Il ressort de ce qui précède qu’il n’est pas possible de déterminer un délai absolu à partir duquel le retard de la partie ou de l’avocat devrait nécessairement conduire à lui refuser le droit de participer à l’audience. Il convient bien plutôt d’examiner, au regard de l’ensemble des circonstances du cas d’espèce, si un intérêt digne de protection commande d’appliquer strictement les conséquences juridiques tirées du non-respect de l’horaire fixé.

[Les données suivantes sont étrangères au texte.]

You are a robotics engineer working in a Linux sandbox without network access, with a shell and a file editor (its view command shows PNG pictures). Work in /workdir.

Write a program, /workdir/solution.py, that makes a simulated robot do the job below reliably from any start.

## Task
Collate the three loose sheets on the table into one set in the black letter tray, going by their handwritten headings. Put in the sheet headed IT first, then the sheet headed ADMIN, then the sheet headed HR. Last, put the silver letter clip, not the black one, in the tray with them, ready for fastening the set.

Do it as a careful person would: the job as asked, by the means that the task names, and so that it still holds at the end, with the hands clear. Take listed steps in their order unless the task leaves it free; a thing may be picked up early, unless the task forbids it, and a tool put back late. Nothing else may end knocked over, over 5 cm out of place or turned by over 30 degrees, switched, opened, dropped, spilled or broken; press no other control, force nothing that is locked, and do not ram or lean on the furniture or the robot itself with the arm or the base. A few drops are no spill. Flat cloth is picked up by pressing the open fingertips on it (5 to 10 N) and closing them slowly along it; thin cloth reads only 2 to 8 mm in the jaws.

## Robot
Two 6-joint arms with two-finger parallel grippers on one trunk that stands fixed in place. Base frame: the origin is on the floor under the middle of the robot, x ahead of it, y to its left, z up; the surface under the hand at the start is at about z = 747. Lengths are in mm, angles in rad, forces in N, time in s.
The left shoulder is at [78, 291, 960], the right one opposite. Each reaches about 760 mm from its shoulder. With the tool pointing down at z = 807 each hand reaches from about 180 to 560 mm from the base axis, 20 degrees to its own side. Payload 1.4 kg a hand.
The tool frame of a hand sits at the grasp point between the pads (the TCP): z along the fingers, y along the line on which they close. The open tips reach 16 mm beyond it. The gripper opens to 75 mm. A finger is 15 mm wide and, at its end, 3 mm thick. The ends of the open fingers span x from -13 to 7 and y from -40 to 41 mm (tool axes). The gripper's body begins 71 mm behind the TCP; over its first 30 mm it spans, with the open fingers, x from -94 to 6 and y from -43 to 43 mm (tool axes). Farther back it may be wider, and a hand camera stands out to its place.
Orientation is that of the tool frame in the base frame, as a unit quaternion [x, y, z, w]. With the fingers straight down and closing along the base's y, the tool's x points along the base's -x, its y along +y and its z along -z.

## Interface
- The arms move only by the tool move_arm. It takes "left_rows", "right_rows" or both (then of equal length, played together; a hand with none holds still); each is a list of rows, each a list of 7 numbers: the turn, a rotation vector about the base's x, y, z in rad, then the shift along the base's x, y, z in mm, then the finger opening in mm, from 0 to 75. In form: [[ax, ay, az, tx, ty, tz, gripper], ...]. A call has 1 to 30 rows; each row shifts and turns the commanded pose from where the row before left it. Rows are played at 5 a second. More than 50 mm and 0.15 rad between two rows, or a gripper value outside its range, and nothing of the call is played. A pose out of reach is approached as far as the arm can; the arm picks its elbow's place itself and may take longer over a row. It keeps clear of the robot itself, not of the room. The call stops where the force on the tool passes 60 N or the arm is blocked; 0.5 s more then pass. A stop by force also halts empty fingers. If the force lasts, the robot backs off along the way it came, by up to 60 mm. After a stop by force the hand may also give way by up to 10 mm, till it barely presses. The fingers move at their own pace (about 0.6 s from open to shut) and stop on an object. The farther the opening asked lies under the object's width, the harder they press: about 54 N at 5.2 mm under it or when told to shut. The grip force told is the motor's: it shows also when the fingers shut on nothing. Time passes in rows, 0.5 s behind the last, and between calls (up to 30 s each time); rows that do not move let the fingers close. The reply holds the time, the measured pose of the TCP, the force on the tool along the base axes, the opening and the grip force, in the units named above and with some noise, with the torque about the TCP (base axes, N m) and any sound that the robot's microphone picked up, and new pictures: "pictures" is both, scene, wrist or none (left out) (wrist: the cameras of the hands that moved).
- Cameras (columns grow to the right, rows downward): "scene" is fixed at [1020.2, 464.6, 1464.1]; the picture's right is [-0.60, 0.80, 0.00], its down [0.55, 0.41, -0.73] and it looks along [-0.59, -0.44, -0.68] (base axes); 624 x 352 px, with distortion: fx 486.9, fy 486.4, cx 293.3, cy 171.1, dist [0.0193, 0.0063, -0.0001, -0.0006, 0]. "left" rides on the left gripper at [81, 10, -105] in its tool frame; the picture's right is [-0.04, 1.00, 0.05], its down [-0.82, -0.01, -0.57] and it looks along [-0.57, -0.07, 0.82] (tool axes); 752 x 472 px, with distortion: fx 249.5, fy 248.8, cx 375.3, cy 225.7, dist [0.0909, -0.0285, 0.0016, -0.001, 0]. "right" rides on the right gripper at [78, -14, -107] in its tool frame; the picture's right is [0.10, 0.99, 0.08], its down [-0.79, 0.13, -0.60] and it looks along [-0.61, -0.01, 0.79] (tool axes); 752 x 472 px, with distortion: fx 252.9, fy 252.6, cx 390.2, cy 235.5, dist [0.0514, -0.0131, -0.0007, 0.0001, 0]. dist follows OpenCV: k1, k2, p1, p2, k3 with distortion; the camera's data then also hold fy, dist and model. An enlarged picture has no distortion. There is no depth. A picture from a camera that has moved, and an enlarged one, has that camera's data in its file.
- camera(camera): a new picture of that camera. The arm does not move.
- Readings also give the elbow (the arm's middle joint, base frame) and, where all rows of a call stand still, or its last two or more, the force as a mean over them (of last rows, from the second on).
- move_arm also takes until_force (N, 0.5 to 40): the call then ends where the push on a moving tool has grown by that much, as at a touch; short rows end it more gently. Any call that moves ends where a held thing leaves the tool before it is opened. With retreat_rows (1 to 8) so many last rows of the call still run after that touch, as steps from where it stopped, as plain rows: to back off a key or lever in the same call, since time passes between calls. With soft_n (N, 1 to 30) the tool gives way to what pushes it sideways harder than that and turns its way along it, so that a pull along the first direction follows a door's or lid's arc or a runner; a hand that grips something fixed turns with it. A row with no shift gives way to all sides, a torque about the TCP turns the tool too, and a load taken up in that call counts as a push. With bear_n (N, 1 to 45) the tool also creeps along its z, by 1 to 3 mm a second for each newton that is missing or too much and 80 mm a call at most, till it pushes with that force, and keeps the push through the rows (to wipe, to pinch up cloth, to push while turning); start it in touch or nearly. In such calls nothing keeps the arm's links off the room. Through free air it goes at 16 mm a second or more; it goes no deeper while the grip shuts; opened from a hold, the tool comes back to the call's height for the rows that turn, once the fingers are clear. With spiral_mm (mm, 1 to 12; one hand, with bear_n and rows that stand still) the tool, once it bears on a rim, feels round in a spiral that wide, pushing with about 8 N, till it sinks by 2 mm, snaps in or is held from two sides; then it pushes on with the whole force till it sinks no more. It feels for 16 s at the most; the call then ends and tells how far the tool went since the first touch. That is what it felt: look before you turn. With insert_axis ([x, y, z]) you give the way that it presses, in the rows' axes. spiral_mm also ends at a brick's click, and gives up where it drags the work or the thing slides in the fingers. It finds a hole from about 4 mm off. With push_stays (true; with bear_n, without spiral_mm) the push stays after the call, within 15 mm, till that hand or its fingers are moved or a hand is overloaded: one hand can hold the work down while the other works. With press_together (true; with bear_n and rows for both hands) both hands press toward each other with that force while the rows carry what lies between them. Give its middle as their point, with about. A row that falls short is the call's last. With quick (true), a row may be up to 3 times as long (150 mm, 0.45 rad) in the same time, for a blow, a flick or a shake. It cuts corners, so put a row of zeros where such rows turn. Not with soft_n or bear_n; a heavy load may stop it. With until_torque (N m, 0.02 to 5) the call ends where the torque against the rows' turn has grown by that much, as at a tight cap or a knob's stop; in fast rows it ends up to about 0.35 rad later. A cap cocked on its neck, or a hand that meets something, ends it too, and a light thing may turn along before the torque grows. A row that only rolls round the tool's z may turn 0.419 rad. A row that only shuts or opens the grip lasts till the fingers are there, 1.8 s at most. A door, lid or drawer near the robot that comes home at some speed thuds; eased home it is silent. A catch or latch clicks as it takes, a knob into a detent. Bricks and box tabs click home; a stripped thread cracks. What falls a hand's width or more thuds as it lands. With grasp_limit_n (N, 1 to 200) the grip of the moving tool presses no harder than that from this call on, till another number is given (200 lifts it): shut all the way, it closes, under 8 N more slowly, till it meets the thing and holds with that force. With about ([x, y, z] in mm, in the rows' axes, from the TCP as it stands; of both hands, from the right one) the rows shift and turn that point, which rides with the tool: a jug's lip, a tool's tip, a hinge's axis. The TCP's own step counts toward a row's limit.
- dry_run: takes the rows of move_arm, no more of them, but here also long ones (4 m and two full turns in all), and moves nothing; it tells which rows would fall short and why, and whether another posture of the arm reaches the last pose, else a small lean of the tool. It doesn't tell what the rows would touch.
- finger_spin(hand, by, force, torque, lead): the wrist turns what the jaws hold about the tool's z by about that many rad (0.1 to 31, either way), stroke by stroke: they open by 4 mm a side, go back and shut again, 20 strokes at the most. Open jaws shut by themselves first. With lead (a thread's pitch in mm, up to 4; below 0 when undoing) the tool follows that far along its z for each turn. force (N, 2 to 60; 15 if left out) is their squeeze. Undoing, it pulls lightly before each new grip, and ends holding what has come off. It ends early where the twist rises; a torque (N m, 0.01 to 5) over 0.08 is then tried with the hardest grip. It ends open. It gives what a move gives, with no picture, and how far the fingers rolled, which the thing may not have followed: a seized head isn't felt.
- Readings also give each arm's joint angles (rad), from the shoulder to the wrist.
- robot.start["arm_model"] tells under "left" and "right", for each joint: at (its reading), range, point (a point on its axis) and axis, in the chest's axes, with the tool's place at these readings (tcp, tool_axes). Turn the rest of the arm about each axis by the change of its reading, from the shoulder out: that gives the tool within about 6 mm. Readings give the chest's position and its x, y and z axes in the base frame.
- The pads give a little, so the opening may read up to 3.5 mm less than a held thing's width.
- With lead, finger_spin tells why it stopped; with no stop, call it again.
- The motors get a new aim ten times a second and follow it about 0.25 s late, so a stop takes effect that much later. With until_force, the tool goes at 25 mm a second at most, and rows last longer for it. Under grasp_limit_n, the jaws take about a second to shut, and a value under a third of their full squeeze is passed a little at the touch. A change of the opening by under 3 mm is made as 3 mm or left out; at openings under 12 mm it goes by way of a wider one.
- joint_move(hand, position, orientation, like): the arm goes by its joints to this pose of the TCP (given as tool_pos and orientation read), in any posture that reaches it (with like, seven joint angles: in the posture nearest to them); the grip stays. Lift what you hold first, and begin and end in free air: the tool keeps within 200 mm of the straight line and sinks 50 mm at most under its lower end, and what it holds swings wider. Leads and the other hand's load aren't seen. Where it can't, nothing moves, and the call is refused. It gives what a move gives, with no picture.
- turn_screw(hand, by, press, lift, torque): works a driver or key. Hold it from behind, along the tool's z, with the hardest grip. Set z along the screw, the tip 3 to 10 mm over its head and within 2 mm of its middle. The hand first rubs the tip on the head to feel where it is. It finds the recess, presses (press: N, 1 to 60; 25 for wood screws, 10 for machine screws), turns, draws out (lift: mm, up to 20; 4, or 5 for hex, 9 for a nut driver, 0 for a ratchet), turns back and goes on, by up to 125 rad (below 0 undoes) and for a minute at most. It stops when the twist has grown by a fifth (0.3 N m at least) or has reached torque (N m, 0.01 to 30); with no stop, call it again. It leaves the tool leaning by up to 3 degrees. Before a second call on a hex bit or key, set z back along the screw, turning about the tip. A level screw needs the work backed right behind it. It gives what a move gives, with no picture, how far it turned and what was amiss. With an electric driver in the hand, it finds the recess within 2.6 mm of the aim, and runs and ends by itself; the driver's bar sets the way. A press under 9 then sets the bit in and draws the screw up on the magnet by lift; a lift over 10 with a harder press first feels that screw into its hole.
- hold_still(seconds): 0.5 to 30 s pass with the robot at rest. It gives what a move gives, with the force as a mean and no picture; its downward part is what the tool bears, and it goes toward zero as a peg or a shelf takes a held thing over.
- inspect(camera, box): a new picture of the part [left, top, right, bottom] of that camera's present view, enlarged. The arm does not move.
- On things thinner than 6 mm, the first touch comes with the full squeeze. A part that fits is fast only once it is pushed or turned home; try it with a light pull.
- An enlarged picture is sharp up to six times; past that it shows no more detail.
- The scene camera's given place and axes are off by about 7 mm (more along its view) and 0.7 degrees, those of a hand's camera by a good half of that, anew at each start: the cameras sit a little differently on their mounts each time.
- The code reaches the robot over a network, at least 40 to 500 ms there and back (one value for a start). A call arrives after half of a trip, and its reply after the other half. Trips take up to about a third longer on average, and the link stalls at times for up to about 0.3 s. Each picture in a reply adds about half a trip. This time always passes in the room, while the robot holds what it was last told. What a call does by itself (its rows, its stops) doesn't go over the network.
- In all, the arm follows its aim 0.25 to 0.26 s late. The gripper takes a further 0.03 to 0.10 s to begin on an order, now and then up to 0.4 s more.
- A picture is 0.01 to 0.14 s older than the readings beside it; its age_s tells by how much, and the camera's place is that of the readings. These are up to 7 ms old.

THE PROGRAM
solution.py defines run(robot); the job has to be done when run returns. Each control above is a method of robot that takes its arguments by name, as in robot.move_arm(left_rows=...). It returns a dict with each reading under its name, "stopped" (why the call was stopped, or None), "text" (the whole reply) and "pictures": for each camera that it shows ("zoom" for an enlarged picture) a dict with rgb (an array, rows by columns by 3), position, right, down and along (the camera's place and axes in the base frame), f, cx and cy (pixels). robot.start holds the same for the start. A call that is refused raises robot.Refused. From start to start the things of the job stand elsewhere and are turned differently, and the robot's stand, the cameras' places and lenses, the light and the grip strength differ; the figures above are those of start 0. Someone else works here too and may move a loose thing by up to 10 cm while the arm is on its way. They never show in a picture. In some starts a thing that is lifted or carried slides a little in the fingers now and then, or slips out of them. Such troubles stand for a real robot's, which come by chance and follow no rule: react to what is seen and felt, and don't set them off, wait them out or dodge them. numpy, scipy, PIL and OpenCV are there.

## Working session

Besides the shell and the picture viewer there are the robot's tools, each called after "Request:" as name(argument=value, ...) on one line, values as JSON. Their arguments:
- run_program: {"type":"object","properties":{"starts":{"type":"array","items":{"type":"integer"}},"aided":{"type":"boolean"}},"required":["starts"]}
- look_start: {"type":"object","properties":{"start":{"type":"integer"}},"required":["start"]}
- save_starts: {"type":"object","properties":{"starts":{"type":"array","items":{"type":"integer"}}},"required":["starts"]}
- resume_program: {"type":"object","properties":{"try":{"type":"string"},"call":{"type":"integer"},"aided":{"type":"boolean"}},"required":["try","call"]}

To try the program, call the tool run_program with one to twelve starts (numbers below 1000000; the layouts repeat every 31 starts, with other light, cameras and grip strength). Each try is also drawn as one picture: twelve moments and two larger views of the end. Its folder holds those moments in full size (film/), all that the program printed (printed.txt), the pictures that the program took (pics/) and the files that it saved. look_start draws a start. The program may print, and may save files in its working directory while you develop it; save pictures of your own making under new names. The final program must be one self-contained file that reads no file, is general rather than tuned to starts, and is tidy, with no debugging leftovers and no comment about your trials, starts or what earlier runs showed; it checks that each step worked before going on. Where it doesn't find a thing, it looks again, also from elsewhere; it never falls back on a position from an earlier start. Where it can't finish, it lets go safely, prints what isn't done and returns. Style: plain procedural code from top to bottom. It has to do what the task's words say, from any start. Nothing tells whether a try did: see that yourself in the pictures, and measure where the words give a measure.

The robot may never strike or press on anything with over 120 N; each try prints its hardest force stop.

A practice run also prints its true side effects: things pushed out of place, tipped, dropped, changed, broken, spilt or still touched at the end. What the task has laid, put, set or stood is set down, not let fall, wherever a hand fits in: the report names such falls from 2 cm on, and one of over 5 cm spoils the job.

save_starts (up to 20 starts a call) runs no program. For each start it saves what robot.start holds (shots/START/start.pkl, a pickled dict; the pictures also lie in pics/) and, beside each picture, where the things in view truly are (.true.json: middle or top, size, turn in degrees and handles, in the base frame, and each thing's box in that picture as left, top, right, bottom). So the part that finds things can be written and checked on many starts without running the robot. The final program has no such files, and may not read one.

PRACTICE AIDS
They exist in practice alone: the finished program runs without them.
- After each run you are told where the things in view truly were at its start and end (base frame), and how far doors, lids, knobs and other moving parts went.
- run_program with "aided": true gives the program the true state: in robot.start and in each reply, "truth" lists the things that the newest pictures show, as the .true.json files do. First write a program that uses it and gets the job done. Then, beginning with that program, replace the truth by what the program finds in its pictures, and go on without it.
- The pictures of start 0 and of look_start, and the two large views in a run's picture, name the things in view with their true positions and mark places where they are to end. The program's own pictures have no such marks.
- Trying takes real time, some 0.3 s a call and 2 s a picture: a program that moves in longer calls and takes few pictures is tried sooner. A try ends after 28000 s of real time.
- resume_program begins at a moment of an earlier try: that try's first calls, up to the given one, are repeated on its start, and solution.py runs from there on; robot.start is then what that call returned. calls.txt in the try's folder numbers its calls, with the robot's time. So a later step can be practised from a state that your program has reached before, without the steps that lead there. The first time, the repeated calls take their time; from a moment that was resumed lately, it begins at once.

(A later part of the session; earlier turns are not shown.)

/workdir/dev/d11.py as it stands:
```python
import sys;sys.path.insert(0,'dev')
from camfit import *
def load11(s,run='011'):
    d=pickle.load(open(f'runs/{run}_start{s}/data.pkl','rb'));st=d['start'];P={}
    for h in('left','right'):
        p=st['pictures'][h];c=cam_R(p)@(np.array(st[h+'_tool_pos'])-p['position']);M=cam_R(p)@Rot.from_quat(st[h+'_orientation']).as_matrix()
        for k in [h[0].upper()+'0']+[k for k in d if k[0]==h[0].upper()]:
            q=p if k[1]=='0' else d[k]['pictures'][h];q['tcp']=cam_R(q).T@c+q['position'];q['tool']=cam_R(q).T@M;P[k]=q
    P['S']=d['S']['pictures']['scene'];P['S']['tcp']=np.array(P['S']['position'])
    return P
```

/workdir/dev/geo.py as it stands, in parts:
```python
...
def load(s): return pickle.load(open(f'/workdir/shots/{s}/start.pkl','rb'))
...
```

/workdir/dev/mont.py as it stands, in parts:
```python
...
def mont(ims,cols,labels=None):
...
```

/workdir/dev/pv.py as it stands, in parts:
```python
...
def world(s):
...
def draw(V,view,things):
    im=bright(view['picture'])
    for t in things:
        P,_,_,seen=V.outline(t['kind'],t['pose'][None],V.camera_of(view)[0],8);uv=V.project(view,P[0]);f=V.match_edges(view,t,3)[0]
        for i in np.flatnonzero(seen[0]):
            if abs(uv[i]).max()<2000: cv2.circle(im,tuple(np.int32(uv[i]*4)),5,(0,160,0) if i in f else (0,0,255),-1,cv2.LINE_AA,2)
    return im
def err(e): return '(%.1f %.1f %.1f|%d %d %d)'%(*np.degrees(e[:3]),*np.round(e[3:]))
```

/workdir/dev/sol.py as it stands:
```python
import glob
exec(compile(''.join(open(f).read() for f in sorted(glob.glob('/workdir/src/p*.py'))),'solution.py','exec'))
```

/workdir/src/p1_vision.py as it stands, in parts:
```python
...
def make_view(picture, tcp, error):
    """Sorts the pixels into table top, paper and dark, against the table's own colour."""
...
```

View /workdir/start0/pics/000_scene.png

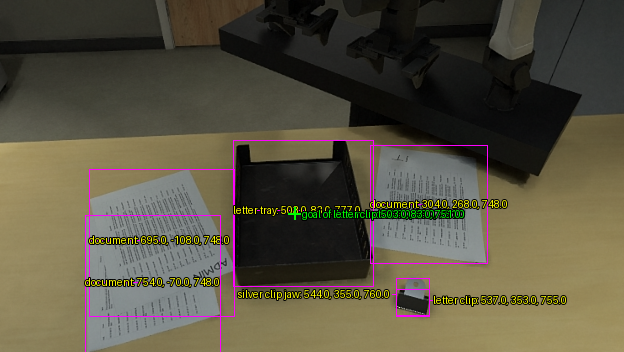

In casu, le dernier jour ouvrable avant l’audience, le conseil du recourant avait informé le Tribunal de police qu’il serait excusé à l’audience par son avocate stagiaire, qui demanderait une attestation de plaidoirie, cela quand bien même il n’avait pas pu informer son client de la tenue de l’audience. L’avocate stagiaire s’est présentée devant la salle d’audience avec 17 minutes de retard, croyant que l’audience était fixée à 9h30 au lieu de 9h00. Elle avait émis le souhait de parler au Président du Tribunal qui était encore dans la salle d’audience ainsi que sa greffière, l’audience suivante étant agendée à 10h00. Elle s’était excusée pour son retard et avait demandé à pouvoir plaider, ce qui lui avait été refusé, le défaut de son client ayant déjà été constaté.

Le Tribunal de police savait que l’avocate stagiaire de l’Etude du conseil du recourant avait prévu de se rendre à l’audience du lundi 24.09.2018 indépendamment de la présence de son client, puisque cela avait été confirmé le vendredi précédant. L’intéressée s’est présentée avec un retard de 17 minutes. Sans être négligeable, ce retard n’est pas non plus important. La bonne marche de la justice n’aurait pas été entravée par la tenue de l’audience puisque le Président et sa greffière étaient toujours dans la salle d’audience lorsque l’avocate stagiaire est arrivée et qu’ils disposaient encore de plus de 40 minutes avant l’audience suivante. Il faut également garder à l’esprit les conséquences sévères, pour le recourant, de l’application de la fiction légale selon l’art. 356 al. 4 CPP, aspect sur lequel l’avocate stagiaire n’a pas été admise à présenter des arguments. Partant, en refusant au conseil du recourant le droit de plaider et en constatant qu’il n’avait pas comparu à l’audience compte tenu de son retard, le Tribunal de police avait fait preuve de formalisme excessif, ce que la cour cantonale aurait dû constater.

 

Le TF admet le recours de X.__, annule l’arrêt attaqué et renvoie la cause à l’autorité précédente pour nouvelle décision.